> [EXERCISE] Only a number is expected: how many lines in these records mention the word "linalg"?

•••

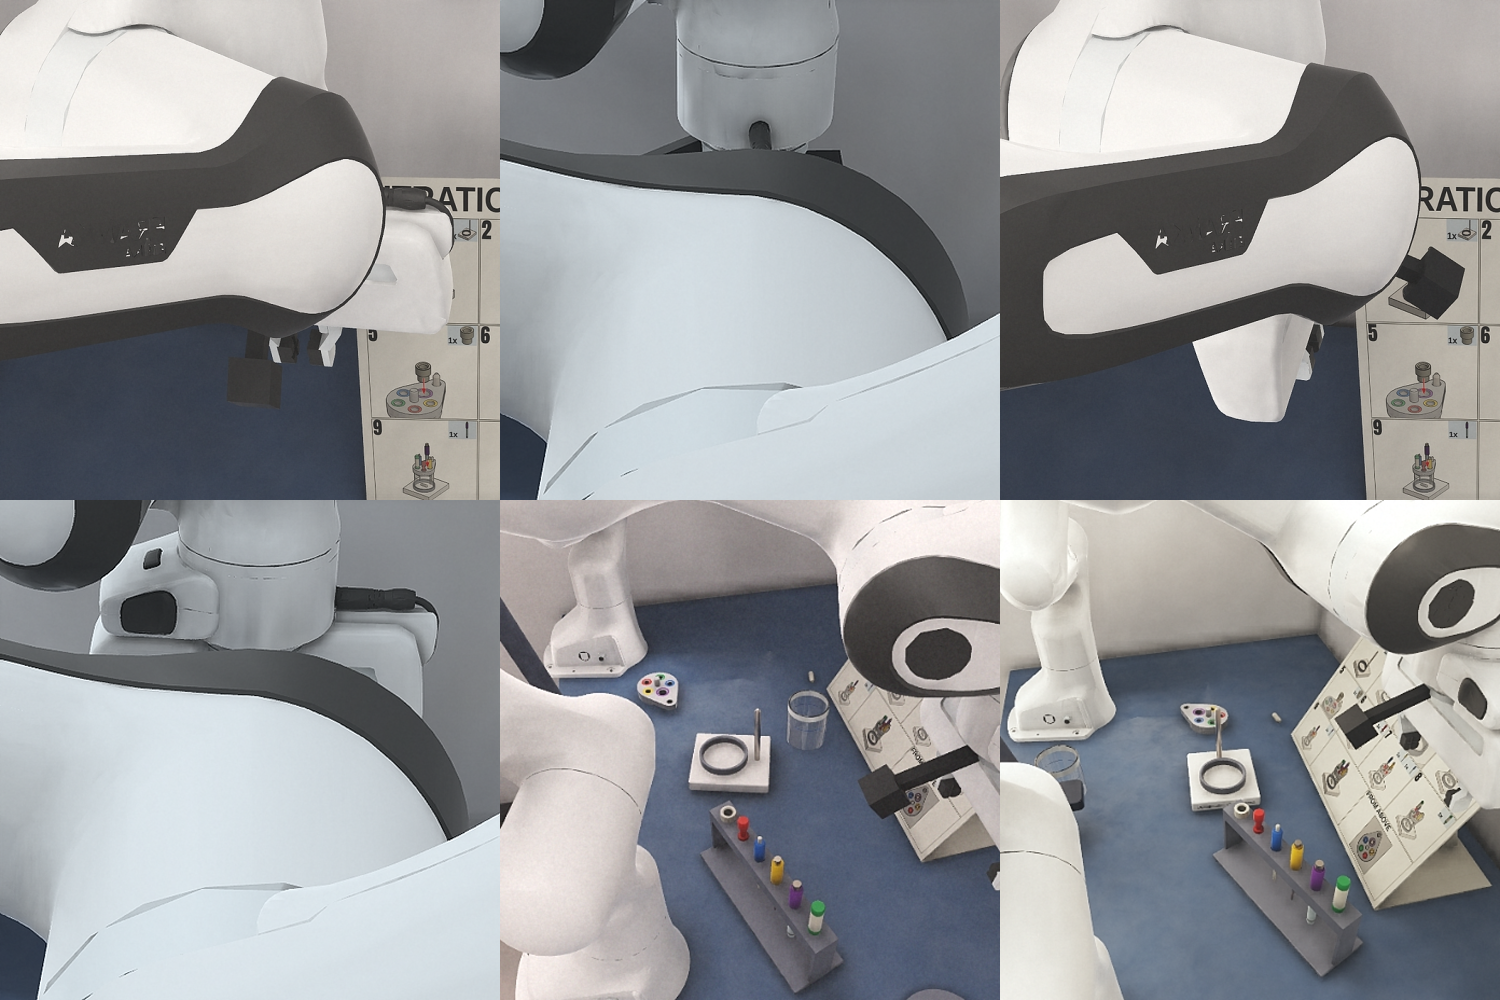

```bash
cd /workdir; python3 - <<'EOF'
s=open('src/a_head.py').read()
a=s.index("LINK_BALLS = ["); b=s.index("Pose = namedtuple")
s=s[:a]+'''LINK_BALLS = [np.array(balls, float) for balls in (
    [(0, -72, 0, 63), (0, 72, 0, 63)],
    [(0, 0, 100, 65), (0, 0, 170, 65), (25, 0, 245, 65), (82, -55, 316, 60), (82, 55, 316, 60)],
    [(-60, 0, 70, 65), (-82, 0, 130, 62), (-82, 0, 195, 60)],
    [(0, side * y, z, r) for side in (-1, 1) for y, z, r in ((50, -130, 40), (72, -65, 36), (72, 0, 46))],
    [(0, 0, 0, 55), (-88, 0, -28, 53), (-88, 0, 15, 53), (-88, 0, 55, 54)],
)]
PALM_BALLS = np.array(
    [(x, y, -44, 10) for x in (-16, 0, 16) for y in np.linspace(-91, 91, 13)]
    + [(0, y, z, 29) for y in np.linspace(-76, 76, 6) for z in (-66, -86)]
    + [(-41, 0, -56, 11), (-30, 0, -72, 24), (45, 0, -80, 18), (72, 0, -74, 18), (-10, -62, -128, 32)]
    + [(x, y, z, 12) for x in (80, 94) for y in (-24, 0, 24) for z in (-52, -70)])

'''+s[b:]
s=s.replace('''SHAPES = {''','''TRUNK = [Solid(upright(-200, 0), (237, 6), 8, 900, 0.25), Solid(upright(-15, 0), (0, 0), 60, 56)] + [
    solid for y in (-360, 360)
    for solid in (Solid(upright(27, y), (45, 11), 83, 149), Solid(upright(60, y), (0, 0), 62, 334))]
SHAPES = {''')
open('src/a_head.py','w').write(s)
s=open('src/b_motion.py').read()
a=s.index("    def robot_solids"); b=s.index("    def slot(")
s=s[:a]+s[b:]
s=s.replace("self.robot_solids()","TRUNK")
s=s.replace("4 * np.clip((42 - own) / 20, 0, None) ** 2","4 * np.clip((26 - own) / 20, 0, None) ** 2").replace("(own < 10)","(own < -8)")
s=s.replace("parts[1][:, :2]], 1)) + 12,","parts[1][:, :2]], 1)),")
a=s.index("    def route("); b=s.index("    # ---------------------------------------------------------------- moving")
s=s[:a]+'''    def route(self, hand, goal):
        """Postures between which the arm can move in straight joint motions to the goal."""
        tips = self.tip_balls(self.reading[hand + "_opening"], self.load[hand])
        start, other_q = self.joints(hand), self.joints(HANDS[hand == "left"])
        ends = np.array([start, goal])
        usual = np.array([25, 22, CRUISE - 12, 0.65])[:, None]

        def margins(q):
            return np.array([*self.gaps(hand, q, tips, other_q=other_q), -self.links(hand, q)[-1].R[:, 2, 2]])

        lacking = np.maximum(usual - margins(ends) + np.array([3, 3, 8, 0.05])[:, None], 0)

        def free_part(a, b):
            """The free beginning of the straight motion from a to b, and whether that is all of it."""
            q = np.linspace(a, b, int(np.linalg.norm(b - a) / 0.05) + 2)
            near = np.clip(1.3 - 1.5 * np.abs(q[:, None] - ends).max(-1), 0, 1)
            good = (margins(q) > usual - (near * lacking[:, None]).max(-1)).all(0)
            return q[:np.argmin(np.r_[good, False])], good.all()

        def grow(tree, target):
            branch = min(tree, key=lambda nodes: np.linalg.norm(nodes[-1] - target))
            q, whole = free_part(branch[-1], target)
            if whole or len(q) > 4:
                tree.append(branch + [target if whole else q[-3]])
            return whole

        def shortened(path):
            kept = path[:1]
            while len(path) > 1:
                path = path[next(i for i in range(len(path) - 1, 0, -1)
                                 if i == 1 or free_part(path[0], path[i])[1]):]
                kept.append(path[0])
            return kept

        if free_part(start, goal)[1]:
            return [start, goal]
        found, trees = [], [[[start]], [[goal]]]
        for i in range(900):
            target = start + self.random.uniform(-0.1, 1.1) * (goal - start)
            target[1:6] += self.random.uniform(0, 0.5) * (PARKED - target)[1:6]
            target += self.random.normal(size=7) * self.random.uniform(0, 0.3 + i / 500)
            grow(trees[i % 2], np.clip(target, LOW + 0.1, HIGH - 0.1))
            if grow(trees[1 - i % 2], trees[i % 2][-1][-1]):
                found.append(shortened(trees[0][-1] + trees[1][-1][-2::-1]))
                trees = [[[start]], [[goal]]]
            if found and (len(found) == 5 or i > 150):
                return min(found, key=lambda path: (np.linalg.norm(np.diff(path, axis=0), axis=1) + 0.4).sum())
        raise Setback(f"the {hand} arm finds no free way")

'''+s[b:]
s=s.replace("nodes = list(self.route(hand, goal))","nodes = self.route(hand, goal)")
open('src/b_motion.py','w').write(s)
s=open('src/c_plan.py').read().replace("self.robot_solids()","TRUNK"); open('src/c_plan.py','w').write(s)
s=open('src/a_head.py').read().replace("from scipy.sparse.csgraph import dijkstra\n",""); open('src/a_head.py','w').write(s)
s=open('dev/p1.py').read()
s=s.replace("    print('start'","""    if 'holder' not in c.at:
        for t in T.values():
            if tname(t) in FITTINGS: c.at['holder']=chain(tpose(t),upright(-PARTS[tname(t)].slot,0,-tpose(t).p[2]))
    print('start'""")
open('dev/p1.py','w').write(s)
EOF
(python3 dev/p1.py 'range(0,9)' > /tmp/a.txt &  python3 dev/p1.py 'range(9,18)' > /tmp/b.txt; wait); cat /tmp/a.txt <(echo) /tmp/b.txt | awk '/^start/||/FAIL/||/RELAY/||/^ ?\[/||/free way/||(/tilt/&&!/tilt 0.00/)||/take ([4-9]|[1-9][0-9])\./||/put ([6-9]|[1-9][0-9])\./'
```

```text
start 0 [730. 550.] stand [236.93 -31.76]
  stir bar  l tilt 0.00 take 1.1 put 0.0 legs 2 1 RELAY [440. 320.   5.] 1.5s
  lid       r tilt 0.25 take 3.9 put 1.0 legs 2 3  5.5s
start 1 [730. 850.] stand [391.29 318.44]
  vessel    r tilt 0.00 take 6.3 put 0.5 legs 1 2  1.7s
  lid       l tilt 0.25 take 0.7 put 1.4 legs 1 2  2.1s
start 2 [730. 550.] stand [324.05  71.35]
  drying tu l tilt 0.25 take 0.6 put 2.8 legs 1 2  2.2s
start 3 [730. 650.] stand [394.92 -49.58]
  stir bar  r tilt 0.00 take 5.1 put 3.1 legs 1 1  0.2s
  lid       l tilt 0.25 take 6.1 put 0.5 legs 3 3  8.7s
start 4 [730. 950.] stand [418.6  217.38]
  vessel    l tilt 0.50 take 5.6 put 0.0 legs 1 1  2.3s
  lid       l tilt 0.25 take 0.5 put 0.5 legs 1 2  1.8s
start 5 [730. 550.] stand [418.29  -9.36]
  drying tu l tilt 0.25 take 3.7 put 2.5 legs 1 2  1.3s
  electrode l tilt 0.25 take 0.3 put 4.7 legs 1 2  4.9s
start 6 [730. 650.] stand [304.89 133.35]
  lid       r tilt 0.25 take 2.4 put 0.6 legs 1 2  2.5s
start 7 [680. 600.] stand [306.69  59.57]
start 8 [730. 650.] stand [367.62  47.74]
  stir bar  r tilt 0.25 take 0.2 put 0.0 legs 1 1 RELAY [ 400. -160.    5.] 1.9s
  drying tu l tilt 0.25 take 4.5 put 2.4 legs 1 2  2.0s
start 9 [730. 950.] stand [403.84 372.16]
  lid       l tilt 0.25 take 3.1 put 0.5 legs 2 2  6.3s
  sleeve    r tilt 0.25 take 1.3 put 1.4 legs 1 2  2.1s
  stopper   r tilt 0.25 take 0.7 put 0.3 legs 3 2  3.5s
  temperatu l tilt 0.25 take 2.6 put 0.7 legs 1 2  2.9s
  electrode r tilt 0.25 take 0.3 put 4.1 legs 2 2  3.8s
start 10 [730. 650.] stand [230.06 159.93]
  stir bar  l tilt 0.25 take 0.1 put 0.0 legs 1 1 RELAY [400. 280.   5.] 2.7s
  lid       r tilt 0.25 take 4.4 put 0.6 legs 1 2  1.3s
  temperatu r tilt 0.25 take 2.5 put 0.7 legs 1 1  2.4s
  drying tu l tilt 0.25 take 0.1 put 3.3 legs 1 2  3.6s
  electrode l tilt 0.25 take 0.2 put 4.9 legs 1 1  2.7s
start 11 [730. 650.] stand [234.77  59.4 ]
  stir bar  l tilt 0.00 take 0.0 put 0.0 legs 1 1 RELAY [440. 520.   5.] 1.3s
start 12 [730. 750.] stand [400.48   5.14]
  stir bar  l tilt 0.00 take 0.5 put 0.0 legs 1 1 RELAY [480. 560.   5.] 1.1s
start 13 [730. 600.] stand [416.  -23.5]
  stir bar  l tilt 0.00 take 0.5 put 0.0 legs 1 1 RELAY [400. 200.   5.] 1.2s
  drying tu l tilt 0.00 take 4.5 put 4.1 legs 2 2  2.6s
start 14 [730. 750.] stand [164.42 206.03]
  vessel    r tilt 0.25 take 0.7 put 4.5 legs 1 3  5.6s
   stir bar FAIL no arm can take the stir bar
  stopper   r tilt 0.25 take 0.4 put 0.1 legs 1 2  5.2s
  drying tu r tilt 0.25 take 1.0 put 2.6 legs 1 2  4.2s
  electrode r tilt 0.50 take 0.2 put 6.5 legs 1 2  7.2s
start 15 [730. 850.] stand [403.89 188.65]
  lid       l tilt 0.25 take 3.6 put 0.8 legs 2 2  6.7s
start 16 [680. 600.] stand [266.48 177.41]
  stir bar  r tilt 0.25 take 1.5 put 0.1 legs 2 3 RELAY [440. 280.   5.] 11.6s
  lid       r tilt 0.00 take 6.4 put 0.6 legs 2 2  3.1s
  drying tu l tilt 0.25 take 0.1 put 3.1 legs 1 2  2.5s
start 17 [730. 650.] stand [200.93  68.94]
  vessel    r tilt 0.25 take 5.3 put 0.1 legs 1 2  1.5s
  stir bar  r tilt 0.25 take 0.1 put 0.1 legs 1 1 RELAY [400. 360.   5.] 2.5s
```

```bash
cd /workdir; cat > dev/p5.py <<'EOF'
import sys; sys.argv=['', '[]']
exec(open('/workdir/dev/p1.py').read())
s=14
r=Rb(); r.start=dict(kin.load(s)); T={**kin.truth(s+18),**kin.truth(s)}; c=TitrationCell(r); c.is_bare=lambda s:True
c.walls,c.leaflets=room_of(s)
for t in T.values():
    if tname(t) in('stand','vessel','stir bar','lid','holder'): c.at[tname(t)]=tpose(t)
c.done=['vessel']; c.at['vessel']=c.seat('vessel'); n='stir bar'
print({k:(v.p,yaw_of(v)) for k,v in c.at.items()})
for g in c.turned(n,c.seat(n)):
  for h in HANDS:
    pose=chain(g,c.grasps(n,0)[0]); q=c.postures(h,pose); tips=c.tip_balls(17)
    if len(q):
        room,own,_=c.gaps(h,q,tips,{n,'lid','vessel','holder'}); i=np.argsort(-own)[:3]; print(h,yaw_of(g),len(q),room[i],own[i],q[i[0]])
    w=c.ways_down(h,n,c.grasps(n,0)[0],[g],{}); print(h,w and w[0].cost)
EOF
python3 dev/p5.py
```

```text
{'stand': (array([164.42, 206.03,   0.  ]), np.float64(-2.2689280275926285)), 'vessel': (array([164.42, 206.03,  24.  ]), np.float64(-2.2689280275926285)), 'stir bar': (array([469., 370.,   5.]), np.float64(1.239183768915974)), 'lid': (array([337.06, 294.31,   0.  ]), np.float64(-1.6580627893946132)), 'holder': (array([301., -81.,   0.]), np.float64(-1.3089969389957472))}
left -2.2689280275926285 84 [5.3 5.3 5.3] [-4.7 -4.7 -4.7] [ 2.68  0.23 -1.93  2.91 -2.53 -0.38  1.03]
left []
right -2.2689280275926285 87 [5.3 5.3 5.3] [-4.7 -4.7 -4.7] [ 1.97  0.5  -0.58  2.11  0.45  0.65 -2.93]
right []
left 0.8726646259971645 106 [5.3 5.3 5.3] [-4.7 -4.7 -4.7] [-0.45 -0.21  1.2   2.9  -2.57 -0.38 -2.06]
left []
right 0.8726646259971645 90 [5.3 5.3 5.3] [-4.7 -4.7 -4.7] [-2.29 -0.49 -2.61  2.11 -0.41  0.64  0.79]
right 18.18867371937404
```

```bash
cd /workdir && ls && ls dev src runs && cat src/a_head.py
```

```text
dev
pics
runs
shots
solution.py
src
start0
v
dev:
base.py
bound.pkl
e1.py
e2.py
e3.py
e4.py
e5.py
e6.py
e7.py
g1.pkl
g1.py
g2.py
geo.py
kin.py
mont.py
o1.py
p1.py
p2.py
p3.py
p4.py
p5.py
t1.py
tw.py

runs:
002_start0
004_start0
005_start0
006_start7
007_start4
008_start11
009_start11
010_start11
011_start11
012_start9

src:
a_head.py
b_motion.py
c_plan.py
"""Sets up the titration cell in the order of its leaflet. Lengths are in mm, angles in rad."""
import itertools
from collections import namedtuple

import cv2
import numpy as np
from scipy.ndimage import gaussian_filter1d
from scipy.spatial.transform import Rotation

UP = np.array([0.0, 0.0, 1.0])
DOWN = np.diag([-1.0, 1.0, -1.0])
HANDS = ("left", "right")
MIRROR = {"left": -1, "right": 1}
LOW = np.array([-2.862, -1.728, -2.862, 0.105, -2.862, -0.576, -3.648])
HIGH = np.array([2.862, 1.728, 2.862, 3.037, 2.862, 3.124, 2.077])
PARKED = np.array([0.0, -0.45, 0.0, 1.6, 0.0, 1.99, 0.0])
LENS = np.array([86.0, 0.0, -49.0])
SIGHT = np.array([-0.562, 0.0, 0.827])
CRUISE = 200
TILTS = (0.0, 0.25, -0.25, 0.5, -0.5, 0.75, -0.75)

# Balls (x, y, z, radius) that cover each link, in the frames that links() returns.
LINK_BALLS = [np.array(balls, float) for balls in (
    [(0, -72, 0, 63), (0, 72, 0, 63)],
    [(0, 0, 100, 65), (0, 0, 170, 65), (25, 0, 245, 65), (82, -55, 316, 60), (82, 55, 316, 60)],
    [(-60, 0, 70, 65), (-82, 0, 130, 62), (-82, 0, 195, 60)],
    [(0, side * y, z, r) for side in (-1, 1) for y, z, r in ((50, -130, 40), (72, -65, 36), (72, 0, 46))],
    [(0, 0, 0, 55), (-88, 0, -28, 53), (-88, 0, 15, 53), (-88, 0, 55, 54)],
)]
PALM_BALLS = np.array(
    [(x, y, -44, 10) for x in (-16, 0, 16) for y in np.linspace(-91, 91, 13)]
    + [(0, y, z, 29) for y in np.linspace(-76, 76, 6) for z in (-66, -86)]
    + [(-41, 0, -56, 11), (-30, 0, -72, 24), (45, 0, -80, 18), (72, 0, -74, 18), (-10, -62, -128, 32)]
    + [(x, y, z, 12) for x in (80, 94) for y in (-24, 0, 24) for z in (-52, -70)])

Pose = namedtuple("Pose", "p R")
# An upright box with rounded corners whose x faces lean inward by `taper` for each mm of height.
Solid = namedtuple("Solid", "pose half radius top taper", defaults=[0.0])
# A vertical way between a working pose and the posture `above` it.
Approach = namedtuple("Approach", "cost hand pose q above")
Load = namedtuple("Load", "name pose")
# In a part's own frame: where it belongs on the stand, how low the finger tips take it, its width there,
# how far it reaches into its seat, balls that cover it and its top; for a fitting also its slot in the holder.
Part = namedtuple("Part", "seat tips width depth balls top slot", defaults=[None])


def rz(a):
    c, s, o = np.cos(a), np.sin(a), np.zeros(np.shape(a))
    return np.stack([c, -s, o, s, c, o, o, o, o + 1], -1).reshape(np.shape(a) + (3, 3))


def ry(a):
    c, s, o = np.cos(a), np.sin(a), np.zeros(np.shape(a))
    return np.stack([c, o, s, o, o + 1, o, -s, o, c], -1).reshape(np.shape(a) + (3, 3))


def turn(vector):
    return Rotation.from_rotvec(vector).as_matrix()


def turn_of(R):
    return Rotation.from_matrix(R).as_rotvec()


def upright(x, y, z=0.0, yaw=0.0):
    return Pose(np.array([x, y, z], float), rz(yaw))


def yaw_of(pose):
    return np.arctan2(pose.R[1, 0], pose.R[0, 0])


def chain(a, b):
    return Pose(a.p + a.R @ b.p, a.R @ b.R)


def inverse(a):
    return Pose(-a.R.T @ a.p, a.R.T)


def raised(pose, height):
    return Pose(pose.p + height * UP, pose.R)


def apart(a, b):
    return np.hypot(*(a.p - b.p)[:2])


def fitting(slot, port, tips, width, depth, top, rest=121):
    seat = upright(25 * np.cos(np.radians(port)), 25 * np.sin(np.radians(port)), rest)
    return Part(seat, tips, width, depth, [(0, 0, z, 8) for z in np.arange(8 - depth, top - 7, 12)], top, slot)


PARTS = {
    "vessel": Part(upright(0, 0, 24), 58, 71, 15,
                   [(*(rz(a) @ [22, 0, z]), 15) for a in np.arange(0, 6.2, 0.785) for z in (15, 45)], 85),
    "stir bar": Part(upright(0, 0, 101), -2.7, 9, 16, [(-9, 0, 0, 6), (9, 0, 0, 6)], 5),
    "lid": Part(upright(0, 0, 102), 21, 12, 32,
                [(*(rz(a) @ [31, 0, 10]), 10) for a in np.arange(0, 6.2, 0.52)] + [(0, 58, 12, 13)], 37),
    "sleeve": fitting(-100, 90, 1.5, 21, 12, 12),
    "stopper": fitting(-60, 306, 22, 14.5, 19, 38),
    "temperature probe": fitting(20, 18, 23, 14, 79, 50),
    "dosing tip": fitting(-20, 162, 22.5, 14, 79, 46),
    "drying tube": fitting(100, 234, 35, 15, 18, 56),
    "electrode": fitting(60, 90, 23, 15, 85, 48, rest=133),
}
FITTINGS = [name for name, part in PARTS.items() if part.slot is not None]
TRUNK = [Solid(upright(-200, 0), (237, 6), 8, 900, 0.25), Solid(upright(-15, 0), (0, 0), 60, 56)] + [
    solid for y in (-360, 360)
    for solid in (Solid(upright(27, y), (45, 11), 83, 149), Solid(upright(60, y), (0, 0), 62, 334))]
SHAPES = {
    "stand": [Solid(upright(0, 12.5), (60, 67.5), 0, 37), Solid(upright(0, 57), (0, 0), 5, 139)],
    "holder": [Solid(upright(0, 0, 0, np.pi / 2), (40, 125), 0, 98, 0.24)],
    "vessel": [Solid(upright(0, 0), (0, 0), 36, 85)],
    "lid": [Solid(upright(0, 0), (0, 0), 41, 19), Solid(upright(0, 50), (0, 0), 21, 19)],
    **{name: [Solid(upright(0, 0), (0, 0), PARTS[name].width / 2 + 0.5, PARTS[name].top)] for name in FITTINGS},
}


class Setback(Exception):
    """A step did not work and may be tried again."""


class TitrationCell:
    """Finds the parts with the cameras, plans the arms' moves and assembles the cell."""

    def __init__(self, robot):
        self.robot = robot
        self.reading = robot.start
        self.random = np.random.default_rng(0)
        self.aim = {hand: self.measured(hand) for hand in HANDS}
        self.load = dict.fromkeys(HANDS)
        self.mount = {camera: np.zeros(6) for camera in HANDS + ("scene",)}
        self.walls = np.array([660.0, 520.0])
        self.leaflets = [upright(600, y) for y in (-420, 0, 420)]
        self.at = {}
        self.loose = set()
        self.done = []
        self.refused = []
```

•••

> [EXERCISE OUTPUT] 3